The change is pronounced, and it ranges from devices like Intel’s new MID (mobile Internet device) platform to as-yet unreleased MP3/video players (some of which are better than the nano but priced like the Shuffle), laptops, desktops and monitors.

Apple is suddenly influencing a broad range of products that aren’t even in its space including appliances, TVs, cable set-top boxes and automotive interiors. My friends, we are about to be pounded to death, with a smile on our faces, with Apple-influenced offerings.

Building a Better Apple-Influenced PC

On the PC side, and I can’t yet name the vendors, there is a massive push to eliminate the stickers, crapware and contract language on top, on the screen and on the bottom of premium products. In the fourth quarter, one of the ways you’ll be able to determine if the PC OEM (original equipment manufacturer) is focused on improving your user experience will be just how hard it is to find anything stuck to the outside of your new laptop or desktop PC. We are talking about the emergence of entire lines of pristine products that don’t look like NASCAR advertising spin-offs. Microsoft and Intel, I’m told, are putting up one hell of a fight, but many of the vendors are holding strong and making sure the product you buy looks as good on the first day as it possibly can.

I’ve seen some of the coming products that potentially will out-Apple Apple. They go farther than the Lenovo ThinkPad X300, and are showcases for what can be done with a very small product. Other laptops use the new hybrid graphics systems from Nvidia and ATI to provide a near perfect blend of long battery life and high performance and switch dynamically between the two modes to better appeal to graphics professionals (Apple’s bread and butter) and gamers alike.

Thin, simple and sexy is the growing design trend with a huge push toward colors, which these OEMs believe will meet Apple where it is strongest (thin, simple, sexy) and beat Apple where it is weakest (choice/battery life/ports). However, this isn’t just about hardware and appearance — they are thinking about back-end services, user experience and working around Microsoft.

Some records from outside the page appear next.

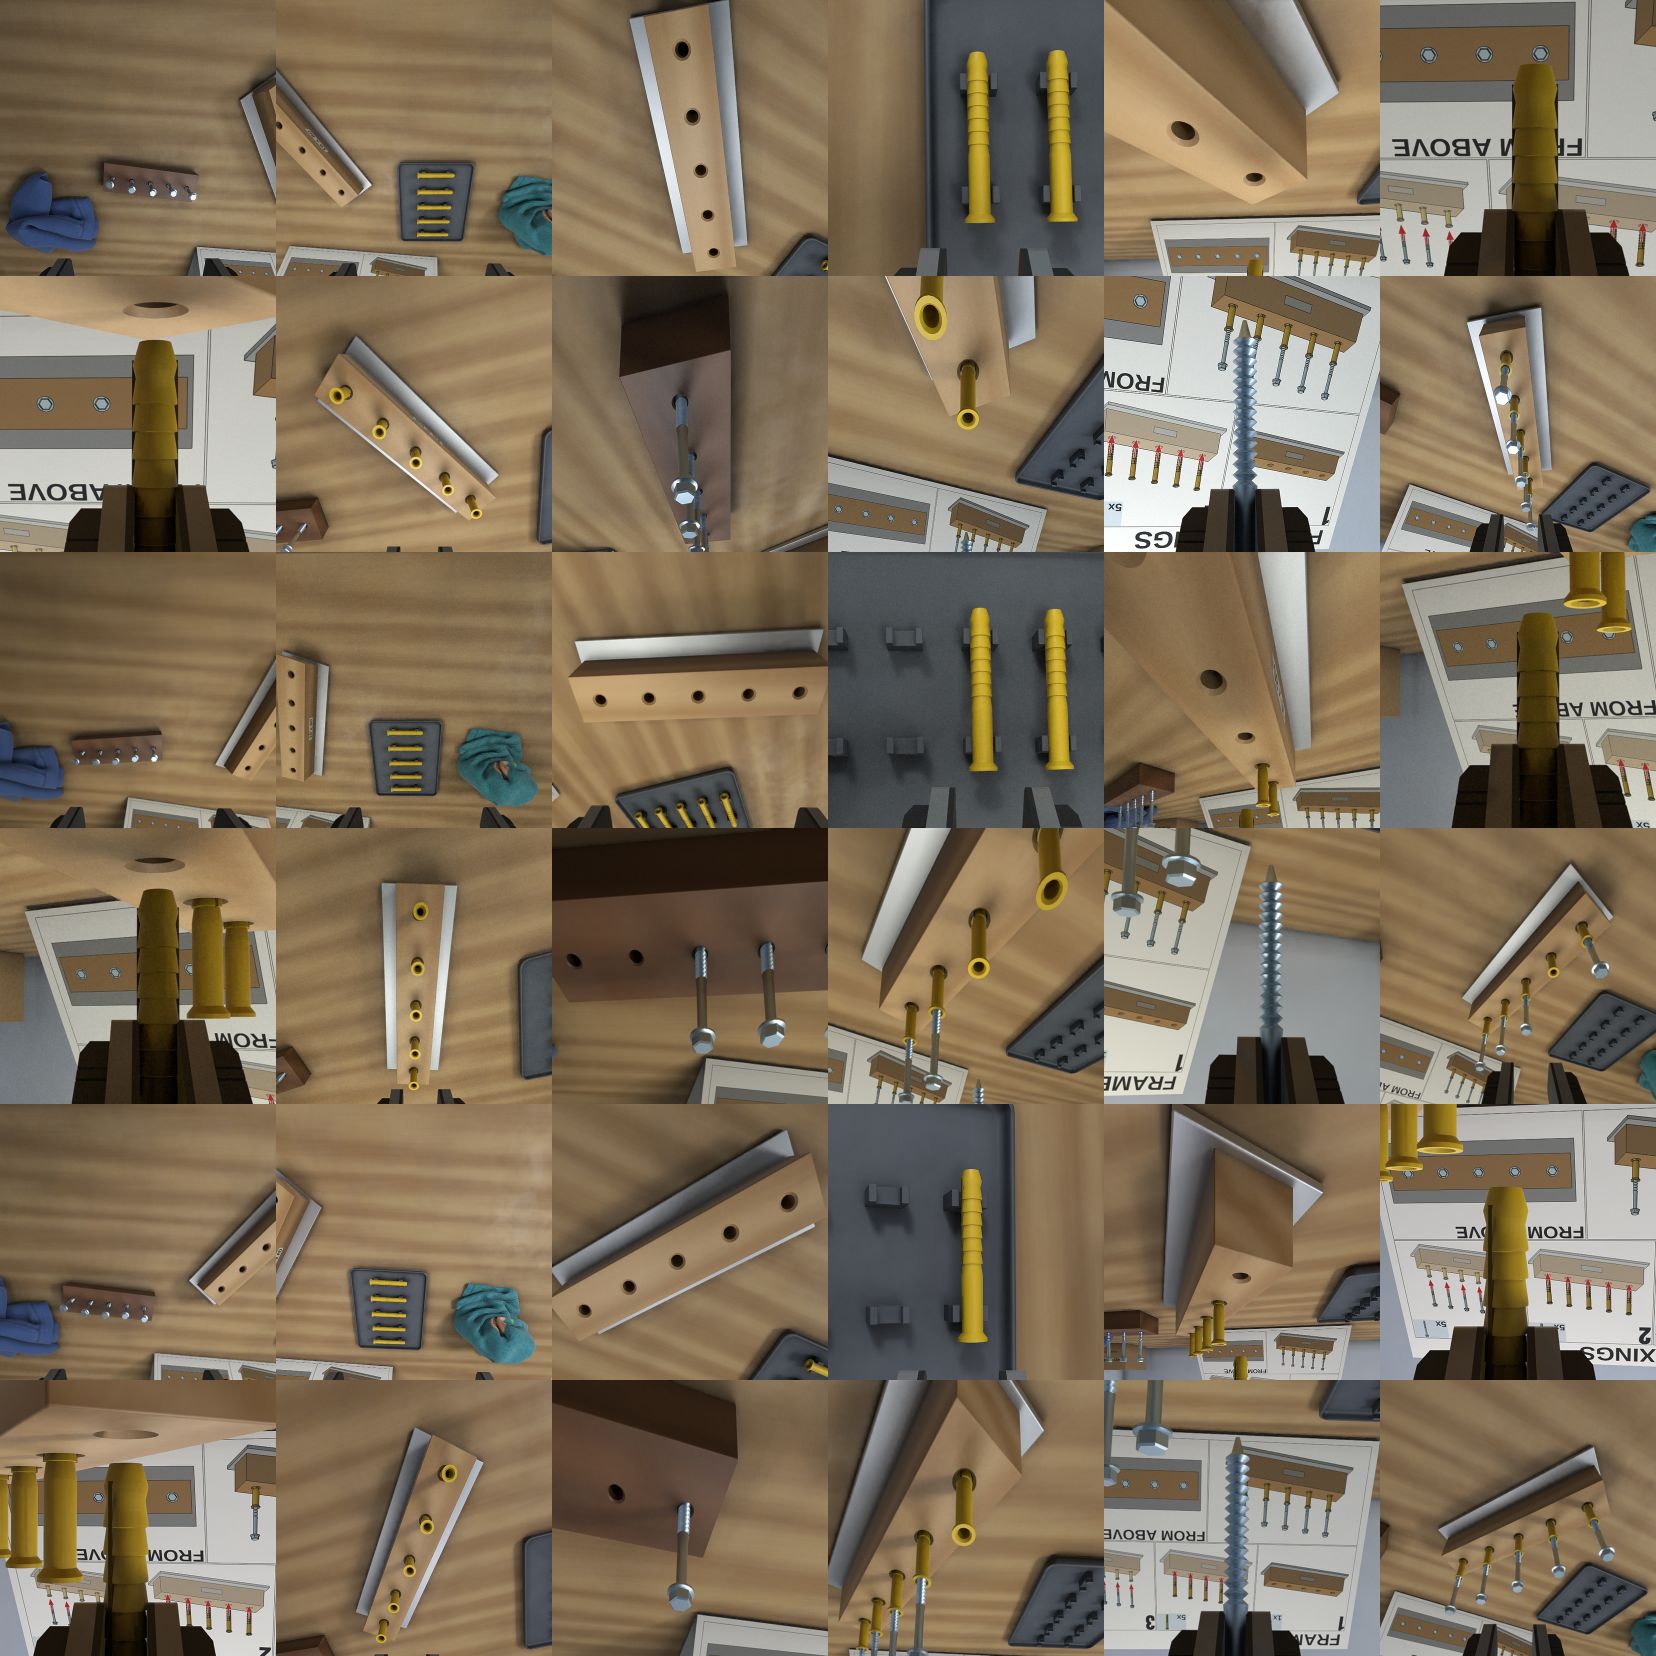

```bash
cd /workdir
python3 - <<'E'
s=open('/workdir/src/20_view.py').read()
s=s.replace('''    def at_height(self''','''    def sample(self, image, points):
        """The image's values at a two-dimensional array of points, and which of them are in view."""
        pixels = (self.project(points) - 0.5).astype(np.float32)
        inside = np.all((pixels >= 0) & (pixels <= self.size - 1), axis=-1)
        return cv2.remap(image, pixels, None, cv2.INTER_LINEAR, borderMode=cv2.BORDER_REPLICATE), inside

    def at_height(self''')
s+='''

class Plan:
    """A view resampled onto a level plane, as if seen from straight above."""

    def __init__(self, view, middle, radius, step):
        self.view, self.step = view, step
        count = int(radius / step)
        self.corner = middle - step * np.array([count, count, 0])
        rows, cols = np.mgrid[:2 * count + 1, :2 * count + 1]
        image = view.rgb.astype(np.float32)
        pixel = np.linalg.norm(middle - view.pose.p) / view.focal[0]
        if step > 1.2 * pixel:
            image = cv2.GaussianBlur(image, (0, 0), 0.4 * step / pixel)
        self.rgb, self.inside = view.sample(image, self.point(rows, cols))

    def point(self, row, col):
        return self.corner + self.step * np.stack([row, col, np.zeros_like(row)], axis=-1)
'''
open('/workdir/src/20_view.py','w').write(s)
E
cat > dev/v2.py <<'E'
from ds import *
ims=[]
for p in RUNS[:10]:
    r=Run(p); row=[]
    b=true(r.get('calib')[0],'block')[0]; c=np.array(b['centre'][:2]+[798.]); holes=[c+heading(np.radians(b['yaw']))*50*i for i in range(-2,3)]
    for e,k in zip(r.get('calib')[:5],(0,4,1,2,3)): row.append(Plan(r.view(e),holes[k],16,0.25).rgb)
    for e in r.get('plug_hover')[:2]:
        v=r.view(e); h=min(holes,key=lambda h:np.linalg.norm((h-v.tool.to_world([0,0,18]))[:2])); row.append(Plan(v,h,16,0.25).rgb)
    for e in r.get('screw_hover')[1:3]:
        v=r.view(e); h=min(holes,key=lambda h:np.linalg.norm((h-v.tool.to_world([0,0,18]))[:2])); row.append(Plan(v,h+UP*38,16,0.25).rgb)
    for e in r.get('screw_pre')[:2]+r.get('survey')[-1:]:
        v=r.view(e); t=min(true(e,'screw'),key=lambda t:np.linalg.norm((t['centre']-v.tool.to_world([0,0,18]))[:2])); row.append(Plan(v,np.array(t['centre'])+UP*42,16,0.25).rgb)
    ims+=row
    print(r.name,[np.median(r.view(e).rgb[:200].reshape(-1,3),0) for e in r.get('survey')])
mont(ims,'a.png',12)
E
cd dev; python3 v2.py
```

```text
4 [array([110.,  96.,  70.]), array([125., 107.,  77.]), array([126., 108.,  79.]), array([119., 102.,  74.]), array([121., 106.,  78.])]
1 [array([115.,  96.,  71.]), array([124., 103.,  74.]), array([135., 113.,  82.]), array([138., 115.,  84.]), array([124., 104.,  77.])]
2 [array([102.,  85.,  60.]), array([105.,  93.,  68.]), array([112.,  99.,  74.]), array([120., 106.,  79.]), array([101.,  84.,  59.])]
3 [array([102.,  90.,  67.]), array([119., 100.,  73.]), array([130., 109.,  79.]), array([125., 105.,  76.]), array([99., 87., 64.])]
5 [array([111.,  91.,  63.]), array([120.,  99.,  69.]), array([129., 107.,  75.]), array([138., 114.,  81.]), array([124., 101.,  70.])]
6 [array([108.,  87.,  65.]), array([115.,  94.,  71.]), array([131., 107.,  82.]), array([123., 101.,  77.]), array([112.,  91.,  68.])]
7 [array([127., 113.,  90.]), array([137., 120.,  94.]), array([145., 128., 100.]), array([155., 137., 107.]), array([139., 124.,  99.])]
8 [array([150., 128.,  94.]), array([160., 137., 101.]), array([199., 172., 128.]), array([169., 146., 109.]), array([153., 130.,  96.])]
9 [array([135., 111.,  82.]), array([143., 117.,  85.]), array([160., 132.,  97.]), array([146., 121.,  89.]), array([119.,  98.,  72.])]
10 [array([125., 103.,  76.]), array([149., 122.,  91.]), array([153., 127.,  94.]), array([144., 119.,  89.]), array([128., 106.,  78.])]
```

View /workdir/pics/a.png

Building a Better Apple Solution

Many of the vendors get that the back end of the PC is one of the places that Apple currently has an advantage, but as good as iTunes is, anyone who has used it knows that it can be particularly irritating to a Windows user because of its Apple roots. This has been analyzed, quietly tested, and groups of largely ex-Apple people have come up with what I think will be something vastly better than iTunes. However, the details and the source for this offering are still months off and Microsoft will likely be as surprised as Apple will by the result.

Phoenix Technologies has been working quietly and acquiring a number of companies to build a solution that is being offered and adopted by OEMs specifically designed exceed with Windows many of Apple’s historic advantages.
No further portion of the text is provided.